她感覺他好像有點潔癖,尤其是去外面的時候。
“……倒也不必。”談稷無奈地坐下,沒拂她的好意。
他是有點講究,但其實也算不上非常講究。
“上學那會兒就經常去山里,有學校組織的,也有自發的,風餐露宿是時常的事兒,工作后干過外文秘書、金融顧問、法律顧問,去過鄉下,插過秧,劃過船……”在她驚訝到不可置信的目光里,他望著她篤定一笑,點到即止,下了結論,“所以,我應該不是你想象中那種膏粱子弟。”
方霓確實感覺挺不可思議的:“你應該不用這么辛苦吧。”
但仔細一想似乎也在常理中,他們這個圈子也分三六九等,人也不能一概而論。
有顧子明那樣不學無術就想當個富貴閑人的,也有談稷、魏書白這樣胸有抱負、不愿只當個“公子哥兒”的。
“可能我就是不喜歡閑著。”談稷不在意地笑笑。
“我給你倒個水。”方霓去拿了瓶礦泉水,倒水時回頭不忘解釋一下,“熱水壺我自己帶的,不是用的酒店的,很干凈。”
談稷望著她低垂柔美的下頜弧線:“謝謝。”
不過他后來還是沒有喝那杯茶。
方霓也發現了,他這人態度客氣,但在一些原則性或者習慣事情上根本不會改變,警惕心也很強。
其實兩人的性格真的差得很多,方霓是一個比較佛系的人,不是很理解談稷的一些行事作風。

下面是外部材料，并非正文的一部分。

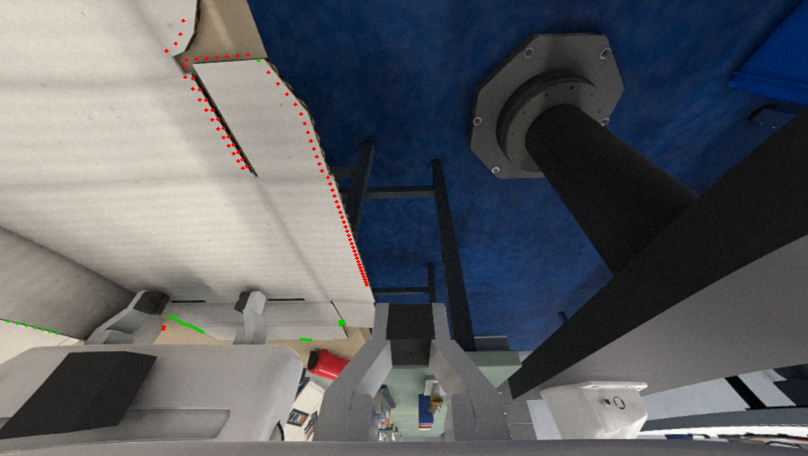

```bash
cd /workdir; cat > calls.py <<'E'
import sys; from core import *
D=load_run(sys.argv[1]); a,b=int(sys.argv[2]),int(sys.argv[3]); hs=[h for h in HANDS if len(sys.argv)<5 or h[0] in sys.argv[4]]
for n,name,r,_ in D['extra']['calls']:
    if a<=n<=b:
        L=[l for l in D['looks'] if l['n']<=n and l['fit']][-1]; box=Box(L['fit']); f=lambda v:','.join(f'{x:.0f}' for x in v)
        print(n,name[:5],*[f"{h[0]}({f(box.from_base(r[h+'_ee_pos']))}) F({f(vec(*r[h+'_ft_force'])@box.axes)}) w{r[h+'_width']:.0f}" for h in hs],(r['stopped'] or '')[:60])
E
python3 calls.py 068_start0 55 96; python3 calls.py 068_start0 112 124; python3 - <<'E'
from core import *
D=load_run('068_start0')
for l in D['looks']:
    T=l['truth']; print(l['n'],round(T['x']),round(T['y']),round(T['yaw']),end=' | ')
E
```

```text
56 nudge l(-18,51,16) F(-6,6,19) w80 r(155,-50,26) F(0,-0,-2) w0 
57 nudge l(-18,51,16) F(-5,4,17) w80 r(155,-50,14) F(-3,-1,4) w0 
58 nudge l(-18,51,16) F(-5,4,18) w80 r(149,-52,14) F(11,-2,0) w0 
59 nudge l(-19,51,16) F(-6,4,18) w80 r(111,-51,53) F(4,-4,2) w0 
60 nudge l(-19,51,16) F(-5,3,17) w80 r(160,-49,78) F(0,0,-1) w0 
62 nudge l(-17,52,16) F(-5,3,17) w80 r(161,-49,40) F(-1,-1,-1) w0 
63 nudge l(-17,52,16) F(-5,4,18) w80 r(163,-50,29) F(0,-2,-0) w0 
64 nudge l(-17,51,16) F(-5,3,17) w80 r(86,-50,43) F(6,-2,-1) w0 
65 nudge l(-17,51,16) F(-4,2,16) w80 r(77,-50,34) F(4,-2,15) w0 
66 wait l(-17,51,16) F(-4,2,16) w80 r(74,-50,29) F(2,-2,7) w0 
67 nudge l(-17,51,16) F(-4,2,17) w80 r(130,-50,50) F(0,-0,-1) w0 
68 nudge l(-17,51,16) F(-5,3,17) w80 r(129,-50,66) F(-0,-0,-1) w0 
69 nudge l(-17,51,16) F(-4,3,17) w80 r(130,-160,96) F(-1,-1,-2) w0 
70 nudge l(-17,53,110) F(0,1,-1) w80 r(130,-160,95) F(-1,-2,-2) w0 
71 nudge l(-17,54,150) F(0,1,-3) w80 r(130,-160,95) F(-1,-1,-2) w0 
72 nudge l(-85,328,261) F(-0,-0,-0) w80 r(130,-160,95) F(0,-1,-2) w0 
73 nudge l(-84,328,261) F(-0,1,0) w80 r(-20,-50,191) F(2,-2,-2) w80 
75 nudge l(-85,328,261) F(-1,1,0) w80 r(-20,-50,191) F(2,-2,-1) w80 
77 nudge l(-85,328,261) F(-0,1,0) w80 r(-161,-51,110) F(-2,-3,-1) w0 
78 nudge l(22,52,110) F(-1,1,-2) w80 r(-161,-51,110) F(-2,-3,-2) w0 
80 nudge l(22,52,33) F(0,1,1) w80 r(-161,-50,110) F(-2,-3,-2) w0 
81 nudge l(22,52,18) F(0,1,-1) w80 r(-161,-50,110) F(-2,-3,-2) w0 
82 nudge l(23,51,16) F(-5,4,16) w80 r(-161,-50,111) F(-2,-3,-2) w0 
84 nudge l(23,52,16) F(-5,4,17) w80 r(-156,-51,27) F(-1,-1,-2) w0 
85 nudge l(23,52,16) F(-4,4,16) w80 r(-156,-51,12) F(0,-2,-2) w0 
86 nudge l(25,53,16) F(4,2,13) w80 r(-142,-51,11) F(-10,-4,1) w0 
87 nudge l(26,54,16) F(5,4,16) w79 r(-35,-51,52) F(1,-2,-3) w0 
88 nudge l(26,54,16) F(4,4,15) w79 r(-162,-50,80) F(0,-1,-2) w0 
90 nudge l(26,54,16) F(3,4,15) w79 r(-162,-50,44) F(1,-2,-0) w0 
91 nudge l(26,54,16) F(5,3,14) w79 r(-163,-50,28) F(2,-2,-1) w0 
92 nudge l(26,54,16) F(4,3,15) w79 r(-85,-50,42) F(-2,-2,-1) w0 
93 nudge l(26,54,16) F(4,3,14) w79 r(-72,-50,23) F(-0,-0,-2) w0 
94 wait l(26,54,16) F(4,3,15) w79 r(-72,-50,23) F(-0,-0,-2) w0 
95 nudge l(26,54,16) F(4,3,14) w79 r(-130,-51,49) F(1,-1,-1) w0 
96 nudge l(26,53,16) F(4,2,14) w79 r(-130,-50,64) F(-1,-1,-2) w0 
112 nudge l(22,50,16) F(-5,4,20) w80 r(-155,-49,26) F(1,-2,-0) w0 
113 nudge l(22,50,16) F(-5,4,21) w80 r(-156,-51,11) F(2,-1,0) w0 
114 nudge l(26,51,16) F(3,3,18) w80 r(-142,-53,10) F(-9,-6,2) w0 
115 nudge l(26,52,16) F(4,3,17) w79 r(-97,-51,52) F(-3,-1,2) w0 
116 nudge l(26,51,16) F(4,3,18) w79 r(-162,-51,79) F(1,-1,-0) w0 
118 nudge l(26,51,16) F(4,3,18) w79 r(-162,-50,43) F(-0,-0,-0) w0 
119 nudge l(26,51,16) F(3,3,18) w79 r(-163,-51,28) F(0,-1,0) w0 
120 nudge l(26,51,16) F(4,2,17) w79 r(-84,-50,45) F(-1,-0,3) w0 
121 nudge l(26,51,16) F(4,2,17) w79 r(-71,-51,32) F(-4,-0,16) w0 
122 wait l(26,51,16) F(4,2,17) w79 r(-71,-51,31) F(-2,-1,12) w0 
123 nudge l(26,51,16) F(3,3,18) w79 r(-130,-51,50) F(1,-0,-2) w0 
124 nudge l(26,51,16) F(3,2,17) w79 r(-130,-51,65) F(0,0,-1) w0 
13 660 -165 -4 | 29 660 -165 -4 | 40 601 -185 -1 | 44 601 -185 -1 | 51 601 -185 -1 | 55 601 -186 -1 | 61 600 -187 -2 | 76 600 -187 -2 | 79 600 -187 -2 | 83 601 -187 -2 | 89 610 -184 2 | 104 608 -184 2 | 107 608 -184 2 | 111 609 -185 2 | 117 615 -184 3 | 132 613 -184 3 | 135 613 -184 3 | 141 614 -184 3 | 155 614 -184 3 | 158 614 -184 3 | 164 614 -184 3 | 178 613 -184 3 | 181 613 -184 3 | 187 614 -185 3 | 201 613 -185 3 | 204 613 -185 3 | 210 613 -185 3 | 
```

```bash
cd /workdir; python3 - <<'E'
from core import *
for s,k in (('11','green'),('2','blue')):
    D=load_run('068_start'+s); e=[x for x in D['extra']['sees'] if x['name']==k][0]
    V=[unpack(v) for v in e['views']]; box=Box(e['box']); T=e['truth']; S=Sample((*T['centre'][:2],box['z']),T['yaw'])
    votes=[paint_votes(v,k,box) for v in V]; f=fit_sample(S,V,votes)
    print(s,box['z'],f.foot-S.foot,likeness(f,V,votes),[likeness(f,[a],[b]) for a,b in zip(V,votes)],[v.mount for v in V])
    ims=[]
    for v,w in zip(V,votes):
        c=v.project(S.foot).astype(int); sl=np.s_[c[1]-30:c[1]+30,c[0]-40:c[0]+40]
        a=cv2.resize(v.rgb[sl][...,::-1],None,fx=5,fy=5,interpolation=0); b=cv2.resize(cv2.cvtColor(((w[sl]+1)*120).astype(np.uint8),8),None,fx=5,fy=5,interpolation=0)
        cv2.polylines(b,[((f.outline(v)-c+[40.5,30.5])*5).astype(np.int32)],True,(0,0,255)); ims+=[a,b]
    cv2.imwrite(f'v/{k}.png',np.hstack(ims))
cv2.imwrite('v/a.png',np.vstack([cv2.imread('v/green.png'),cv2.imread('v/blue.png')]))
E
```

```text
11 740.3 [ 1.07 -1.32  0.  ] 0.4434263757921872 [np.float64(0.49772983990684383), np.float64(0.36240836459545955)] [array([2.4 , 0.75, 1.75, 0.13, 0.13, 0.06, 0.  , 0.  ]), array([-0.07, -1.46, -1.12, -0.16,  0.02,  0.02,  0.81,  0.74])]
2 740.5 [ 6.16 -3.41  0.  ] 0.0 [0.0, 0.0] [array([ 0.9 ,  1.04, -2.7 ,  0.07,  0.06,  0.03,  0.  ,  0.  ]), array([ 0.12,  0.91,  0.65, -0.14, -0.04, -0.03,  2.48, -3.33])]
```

她設想了一下,自己如果有這種出身,還會像他這樣努力、汲汲營營嗎?
答案是否定的,她肯定選擇躺平。
“權力有那么好嗎?”后來有一次她問他,坐在秋千上蕩來蕩去搖著一雙腿兒,懵懂不能理解的眼神。
談稷只是微妙地看了她一眼,沒說什么。
不過潛臺詞方霓讀懂了,那是因為她沒有品嘗過擁有權力的滋味。
“累不累?”方霓問。
“累。”談稷說,“但沒有辦法停下來。”
有時候入局開始就沒辦法停了。
你不往前走,自然有人把你踩下去。
“有時候挺羨慕你。”他回頭對她笑,“可以一直這么單純。”
方霓翻了他一眼,說別以為她不知道他在內涵她頭腦簡單四肢也不發達。
……
“倒是你,來這兒是做什么?”談稷后來問。
“老板給我派了任務,考察c家新一季度的成衣系列。”
“考察,怎么考察?”他似乎還挺有興趣。
不管是不是裝的,至少表面上看不出是在敷衍她。
方霓說:“就是去參加他家的時裝秀、現場看看,拿點兒冊子,最好再買兩件衣裳回去。”